Dalam tuntutannya, Yeni menimbang beberapa hal. Hal yang memperberat, Joko Tjandra dipandang berbelit waktu memberikan info sepanjang jalannya persidangan.


Cara Menang Bermain Judi Bola Online Terpercaya "Jika tersangka berbelit dan tidak terang-terangan dalam memberi info. Hingga, menyulitkan jalannya persidangan. Beberapa hal yang memudahkan, jika tersangka telah berumur lanjut," sebut Yeni.
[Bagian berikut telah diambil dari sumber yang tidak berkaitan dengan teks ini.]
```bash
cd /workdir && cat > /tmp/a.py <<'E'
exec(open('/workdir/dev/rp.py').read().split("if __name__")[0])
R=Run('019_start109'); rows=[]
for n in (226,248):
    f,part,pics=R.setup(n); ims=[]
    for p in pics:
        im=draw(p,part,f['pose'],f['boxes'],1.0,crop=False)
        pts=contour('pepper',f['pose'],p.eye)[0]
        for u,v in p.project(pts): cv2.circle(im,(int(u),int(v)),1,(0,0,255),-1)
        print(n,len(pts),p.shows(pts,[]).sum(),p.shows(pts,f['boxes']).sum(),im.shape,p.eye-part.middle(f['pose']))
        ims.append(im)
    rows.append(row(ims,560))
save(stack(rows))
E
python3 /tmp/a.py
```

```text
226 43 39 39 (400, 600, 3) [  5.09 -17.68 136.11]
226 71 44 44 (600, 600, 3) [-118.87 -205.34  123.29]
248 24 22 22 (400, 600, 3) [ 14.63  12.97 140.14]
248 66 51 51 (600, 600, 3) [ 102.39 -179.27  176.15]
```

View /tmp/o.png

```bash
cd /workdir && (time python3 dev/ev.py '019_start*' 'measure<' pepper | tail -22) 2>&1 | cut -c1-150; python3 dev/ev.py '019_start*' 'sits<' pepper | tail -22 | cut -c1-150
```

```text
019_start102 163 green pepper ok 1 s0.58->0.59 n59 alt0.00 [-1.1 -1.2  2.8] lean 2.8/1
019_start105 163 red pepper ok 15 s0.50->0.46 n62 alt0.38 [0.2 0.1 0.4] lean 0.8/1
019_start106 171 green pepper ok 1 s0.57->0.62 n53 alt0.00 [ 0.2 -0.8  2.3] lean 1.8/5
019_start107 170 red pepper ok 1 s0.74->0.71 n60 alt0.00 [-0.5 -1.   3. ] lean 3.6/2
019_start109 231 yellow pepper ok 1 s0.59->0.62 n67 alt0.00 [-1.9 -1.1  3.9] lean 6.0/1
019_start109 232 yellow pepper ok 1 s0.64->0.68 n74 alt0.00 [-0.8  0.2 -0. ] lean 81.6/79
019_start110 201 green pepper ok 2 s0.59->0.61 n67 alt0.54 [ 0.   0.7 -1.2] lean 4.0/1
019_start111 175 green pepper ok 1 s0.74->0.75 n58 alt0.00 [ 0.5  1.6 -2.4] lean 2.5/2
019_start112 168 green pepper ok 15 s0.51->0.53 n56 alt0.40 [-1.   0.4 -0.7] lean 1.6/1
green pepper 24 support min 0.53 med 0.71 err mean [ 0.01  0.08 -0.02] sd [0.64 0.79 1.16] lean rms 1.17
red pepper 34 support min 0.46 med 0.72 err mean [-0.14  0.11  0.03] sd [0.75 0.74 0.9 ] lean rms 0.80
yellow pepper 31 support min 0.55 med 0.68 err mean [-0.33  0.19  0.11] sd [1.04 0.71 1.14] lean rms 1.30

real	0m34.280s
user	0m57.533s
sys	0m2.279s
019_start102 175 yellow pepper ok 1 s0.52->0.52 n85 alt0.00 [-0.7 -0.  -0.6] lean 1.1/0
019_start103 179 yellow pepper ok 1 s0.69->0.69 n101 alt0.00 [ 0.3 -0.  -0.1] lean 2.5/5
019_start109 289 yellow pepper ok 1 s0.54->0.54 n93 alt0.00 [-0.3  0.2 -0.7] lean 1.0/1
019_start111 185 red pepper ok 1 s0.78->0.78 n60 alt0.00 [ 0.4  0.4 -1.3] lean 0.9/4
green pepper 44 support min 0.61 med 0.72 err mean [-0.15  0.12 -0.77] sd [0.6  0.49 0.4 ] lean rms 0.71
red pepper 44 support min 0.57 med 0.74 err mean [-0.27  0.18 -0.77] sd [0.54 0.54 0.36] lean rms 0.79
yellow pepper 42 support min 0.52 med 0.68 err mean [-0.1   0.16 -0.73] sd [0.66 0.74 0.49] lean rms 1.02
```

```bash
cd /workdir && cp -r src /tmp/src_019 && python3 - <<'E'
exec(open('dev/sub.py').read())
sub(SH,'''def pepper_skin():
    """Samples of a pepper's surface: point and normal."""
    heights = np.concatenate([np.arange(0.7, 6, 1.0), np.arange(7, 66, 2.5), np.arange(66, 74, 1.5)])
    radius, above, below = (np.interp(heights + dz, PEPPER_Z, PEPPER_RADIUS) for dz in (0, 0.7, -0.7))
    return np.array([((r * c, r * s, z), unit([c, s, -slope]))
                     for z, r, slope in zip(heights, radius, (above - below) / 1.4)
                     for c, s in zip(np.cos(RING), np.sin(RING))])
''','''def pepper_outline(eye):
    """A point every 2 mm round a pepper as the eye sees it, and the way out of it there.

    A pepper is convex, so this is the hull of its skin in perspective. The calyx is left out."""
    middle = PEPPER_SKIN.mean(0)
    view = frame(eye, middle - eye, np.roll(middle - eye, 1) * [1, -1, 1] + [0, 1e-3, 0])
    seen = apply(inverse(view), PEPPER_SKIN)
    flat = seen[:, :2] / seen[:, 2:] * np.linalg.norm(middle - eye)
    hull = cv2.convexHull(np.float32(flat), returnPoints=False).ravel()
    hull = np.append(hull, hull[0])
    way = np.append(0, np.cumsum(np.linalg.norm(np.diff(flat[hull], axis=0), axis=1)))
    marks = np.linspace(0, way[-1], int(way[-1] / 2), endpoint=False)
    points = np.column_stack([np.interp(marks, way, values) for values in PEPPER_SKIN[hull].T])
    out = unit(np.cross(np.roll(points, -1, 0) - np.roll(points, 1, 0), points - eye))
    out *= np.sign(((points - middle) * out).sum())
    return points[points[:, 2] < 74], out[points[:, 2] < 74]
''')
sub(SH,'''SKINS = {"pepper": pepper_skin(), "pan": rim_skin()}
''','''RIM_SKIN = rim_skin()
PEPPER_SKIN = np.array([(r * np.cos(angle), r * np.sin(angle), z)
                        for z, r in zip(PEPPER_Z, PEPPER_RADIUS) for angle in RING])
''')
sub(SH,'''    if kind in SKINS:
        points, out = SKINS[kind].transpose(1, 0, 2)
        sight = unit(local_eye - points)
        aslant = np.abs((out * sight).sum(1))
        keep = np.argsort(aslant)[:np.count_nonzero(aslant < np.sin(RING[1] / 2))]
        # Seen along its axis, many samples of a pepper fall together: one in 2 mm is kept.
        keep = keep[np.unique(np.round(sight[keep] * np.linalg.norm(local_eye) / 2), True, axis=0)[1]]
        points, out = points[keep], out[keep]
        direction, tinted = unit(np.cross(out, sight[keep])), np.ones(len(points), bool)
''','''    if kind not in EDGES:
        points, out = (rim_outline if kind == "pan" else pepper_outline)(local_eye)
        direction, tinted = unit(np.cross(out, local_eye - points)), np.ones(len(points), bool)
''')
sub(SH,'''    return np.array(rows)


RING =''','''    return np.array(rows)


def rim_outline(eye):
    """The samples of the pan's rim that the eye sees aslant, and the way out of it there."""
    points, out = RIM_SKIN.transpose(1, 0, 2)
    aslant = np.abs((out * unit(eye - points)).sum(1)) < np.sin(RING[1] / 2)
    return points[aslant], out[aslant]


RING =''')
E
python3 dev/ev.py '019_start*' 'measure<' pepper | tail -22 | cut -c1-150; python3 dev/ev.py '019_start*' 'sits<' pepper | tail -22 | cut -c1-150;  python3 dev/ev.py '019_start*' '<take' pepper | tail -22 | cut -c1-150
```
Dalam masalah ini, JPU tuntut supaya Anita Kolopaking di penjara dua tahun. Sedang Brigjen Pol. Prasetijo Utomo, dituntut 2,5 tahun penjara.


Seperti sebelumnya telah dikabarkan, terpidana masalah hak tagih (cessie) bank Bali ini minta kontribusi advokatnya namanya Anita Kolopaking untuk ajukan inspeksi kembali lagi (PK) ke PN Jakarta Selatan. Ini selaku wujud usaha hukum menantang keputusan Mahkamah Agung (MA) pada 2009 kemarin.


Namun, PK Joko Tjandra pada Mei 2020 lalu ditampik karena dia tidak pernah datang dalam sidang itu. Sebab ditampik, Joko minta Anita mengendalikan semua kepentingannya terhitung kehadirannya ke Indonesia. Joko yang waktu itu masih dengan status buron, tiba ke Indonesia melalui Pontianak.


Tidak cuman ditolong Anita, pengurusan kehadiran Joko ditolong bekas Kepala Agen Koordinator Pengawas (Korwas) PPNS Bareskrim Polri, Brigjen Pol. Prasetijo Utomo. Anita saat itu minta supaya Prasetijo mempersiapkan polisi untuk temani Joko setelah tiba di Pontianak.


Polisi itu disuruh menolong Joko cari rumah sakit buat kelengkapan dokumen berbentuk surat rapid tes bebas COVID-19, surat jalan dan surat info sehat. Tetapi, Prasetijo malah tawarkan diri untuk mengurusi pengerjaan beberapa surat yang diperhitungkan diedarkan secara palsu.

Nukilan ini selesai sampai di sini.